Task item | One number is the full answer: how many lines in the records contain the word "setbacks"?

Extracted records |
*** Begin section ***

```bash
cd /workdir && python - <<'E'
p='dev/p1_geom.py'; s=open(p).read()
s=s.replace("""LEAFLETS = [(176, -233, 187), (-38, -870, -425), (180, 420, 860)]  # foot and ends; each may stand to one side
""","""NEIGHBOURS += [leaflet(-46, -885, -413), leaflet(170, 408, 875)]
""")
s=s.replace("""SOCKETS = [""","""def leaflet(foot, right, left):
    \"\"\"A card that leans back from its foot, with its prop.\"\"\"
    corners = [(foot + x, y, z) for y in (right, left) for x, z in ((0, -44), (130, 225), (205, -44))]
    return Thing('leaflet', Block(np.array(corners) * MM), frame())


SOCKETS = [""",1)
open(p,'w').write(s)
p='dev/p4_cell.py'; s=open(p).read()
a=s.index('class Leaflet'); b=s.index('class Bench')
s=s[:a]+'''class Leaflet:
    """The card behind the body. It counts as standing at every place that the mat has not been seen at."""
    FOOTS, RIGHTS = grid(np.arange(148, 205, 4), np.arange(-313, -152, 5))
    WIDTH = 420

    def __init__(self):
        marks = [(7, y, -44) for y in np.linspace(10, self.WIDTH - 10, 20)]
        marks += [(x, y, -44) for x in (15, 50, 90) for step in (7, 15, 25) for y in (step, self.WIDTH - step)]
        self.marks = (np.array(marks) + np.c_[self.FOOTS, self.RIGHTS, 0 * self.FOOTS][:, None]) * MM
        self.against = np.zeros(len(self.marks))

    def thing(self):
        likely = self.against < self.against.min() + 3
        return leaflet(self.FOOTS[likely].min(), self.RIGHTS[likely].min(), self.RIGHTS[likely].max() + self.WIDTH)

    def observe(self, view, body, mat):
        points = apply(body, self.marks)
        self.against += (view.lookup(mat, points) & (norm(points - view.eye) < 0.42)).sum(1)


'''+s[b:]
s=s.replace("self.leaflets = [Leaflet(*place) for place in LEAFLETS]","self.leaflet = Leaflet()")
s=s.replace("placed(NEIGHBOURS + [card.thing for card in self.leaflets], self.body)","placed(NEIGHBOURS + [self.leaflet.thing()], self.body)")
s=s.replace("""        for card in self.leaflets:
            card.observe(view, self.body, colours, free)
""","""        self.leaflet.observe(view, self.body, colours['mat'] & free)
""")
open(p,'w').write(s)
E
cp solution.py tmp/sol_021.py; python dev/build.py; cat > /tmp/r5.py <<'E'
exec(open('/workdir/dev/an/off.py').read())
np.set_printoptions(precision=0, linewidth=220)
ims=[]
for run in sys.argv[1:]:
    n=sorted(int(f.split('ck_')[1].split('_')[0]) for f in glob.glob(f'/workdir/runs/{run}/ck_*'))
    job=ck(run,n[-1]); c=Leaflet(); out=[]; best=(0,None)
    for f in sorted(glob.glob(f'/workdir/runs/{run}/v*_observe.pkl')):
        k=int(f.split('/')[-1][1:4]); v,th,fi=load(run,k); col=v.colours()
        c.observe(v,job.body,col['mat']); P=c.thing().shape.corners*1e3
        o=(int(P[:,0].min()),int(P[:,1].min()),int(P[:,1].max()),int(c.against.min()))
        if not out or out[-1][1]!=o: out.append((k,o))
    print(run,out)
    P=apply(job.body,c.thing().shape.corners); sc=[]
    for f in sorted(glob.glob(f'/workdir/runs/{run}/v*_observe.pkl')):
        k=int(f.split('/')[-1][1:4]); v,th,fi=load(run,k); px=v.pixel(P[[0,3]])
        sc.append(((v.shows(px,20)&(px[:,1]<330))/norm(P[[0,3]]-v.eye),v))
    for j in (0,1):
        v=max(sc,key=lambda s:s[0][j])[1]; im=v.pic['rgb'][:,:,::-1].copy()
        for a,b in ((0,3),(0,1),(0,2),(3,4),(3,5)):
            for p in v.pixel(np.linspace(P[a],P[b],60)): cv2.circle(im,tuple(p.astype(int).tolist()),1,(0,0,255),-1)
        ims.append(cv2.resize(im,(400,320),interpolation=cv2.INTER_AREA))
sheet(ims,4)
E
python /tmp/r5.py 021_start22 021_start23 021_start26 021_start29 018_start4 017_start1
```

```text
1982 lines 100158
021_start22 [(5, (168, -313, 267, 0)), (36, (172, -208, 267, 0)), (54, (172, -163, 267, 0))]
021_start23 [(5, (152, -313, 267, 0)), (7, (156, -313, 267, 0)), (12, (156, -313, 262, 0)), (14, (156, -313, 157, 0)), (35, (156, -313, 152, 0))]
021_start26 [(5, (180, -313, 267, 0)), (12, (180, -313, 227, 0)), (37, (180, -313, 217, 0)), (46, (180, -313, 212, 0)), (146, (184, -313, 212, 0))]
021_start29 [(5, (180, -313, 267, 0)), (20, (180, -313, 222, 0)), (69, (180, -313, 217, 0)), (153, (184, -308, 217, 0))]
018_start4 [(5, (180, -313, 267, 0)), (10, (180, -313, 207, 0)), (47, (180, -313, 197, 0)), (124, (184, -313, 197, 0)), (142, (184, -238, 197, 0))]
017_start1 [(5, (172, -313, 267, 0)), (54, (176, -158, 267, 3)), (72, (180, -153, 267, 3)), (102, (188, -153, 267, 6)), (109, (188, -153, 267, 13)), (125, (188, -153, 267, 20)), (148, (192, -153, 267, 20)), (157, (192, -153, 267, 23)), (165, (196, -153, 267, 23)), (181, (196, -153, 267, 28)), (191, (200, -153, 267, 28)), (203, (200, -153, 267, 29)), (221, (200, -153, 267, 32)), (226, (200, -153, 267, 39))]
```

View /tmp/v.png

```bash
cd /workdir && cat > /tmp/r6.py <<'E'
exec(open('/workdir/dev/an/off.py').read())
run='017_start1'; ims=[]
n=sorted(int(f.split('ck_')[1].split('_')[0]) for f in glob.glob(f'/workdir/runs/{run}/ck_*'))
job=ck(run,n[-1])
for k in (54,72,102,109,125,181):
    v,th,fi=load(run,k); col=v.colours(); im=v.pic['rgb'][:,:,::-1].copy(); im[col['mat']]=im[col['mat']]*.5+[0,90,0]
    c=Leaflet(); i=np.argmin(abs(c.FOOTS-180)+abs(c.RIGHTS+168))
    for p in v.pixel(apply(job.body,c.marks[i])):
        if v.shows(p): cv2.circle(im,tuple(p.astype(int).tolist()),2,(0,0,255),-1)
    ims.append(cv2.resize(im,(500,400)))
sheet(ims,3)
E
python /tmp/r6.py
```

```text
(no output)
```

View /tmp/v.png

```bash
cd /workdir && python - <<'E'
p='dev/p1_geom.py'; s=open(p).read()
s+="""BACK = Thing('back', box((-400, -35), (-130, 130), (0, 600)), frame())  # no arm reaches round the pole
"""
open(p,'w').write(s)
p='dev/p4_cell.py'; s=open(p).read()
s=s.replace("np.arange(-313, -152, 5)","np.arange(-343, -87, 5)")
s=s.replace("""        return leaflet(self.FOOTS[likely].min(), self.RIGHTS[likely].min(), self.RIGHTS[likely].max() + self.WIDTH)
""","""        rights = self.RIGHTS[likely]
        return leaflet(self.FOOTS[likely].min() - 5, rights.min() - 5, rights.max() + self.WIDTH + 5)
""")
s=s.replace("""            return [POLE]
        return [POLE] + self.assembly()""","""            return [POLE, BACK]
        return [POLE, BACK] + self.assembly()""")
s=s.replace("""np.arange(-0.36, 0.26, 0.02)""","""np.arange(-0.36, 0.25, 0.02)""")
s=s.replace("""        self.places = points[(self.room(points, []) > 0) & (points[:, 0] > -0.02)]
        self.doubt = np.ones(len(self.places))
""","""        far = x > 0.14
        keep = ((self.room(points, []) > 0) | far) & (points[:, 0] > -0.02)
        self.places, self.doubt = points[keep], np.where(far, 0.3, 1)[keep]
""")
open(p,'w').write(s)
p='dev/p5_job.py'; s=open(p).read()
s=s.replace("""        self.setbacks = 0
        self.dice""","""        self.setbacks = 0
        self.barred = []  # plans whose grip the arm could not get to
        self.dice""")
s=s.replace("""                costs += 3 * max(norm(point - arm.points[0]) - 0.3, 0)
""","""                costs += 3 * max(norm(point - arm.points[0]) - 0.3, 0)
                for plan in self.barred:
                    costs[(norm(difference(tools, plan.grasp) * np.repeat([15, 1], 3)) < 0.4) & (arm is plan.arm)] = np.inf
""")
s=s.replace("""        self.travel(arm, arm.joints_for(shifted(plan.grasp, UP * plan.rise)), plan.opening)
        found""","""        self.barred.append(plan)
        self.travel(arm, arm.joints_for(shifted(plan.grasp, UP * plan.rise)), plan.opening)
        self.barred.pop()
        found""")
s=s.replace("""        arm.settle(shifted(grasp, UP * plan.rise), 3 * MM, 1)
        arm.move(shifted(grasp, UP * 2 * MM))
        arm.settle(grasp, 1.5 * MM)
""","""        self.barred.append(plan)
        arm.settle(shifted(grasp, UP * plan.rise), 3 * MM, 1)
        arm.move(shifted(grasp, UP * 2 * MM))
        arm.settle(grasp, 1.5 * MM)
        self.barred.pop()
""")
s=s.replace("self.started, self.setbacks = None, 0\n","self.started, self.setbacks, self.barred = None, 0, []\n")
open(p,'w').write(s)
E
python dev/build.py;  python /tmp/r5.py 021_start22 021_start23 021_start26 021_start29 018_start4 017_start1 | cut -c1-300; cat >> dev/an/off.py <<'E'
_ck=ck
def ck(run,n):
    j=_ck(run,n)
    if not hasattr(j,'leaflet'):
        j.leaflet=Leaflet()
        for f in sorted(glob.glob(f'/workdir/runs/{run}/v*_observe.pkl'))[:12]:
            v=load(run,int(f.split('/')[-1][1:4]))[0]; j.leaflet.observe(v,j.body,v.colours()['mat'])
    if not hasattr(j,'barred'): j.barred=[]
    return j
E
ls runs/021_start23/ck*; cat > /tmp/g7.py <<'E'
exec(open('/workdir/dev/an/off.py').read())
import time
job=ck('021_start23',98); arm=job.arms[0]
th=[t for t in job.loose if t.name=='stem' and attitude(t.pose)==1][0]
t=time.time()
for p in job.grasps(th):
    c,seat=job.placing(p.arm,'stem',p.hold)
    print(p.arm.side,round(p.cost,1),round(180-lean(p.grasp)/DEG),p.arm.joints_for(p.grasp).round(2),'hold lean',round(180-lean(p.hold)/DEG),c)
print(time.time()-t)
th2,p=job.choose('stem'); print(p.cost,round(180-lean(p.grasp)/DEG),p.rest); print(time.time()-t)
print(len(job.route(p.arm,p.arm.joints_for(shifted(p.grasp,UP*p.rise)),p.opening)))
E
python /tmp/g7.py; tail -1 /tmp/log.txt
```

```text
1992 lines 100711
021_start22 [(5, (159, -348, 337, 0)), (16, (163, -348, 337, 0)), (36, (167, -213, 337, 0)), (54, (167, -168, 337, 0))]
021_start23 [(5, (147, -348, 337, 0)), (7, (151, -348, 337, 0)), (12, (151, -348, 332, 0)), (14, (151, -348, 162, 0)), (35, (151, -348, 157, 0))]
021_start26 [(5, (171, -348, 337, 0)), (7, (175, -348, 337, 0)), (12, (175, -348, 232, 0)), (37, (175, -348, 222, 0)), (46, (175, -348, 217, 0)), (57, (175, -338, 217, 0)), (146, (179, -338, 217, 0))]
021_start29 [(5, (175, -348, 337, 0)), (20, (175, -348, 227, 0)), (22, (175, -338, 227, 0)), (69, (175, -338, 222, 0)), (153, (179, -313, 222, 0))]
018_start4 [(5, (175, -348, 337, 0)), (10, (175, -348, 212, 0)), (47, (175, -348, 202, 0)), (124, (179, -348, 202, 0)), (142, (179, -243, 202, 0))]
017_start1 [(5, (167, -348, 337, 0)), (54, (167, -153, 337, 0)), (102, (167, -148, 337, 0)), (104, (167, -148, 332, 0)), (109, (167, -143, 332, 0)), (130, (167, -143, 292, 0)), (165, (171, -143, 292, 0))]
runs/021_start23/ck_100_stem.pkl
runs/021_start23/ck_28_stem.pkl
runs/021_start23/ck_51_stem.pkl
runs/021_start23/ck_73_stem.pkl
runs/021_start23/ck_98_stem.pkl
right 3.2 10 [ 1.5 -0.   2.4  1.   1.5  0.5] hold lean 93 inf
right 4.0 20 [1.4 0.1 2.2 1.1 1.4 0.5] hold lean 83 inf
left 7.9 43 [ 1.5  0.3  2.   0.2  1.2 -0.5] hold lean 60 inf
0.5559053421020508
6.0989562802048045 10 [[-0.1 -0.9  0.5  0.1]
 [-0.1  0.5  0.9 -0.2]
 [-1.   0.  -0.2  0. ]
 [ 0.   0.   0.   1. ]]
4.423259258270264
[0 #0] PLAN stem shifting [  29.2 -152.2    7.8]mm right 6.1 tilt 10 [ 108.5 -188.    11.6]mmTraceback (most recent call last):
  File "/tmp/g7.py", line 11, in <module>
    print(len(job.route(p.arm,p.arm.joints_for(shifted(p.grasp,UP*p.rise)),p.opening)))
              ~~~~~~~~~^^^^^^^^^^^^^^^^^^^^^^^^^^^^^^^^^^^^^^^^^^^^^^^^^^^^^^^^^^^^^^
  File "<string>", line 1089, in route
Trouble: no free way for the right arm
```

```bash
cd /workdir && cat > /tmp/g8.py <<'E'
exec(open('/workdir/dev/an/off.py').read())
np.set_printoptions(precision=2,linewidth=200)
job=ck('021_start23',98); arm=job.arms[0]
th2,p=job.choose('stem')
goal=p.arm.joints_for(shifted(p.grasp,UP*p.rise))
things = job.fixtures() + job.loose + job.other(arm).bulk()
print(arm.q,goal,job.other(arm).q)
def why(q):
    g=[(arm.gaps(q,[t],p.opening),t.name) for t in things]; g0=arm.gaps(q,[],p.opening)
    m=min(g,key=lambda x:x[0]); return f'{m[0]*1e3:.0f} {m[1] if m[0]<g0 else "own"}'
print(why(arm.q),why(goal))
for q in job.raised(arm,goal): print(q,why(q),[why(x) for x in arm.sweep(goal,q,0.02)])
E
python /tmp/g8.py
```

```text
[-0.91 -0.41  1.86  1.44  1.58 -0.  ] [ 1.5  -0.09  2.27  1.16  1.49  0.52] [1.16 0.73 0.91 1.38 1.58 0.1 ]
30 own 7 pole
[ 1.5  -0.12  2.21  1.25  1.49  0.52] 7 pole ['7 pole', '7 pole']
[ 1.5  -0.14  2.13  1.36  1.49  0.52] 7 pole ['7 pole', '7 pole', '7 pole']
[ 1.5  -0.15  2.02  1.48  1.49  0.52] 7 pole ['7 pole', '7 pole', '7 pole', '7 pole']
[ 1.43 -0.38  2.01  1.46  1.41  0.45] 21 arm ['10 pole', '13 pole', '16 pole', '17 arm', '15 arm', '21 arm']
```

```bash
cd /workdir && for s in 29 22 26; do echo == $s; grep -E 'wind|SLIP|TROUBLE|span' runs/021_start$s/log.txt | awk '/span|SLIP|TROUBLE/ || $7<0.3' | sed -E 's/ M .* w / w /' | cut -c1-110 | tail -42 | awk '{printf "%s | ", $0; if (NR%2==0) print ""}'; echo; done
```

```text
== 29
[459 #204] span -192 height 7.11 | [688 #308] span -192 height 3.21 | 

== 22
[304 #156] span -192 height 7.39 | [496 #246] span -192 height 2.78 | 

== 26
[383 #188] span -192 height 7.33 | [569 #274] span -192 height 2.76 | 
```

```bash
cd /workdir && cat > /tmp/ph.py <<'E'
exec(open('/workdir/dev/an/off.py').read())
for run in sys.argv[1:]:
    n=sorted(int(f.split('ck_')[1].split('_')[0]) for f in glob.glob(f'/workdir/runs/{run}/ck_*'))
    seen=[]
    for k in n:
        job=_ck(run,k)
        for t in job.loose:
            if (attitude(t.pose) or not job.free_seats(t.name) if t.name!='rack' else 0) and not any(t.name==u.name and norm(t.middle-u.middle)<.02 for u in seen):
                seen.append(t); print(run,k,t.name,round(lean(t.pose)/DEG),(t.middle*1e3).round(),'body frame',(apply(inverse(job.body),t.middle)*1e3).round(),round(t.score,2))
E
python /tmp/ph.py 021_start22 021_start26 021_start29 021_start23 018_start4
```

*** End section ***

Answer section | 3